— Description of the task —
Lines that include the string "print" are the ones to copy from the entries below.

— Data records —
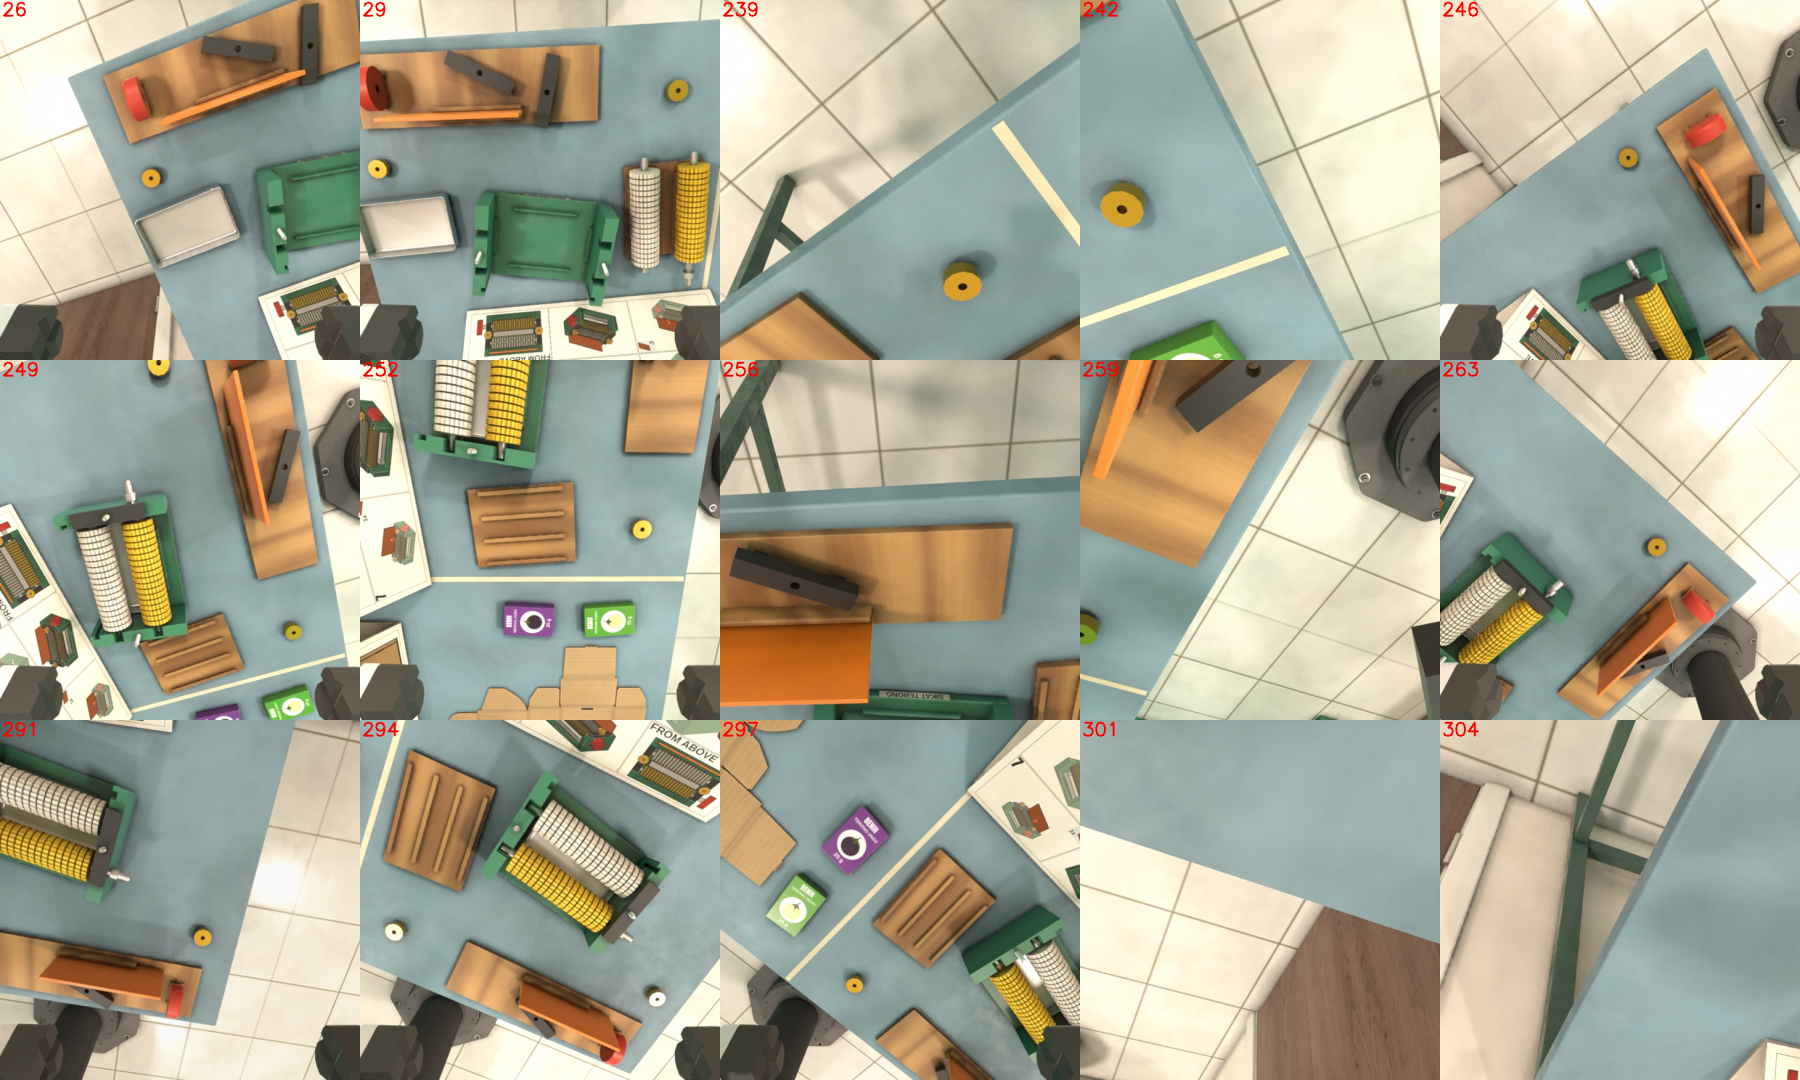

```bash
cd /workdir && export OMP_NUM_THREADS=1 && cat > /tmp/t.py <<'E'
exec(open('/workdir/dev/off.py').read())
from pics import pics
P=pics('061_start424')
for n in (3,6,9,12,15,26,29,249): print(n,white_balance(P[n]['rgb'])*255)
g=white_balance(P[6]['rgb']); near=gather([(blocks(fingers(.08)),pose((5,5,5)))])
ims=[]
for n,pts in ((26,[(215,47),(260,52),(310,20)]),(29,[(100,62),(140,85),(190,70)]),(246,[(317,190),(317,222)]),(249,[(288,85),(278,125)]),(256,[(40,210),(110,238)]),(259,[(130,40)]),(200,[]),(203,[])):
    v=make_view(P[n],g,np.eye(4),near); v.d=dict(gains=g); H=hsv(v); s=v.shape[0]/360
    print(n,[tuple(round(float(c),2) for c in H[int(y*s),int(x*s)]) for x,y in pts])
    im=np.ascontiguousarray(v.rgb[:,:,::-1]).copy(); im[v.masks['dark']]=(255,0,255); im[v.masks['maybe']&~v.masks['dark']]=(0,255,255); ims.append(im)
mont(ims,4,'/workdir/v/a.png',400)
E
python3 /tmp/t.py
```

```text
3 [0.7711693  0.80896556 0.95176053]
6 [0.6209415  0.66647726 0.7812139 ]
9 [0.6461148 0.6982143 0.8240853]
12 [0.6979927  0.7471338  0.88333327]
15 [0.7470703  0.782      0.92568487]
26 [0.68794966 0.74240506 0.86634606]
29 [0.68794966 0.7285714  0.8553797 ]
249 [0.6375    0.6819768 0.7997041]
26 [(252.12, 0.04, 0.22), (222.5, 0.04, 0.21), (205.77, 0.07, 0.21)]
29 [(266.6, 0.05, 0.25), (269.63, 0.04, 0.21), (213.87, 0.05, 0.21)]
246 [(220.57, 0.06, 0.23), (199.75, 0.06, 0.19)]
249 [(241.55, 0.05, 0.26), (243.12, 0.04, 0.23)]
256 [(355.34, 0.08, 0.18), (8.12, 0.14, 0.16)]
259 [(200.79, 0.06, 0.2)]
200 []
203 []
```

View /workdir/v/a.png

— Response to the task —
for n in (3,6,9,12,15,26,29,249): print(n,white_balance(P[n]['rgb'])*255)
    print(n,[tuple(round(float(c),2) for c in H[int(y*s),int(x*s)]) for x,y in pts])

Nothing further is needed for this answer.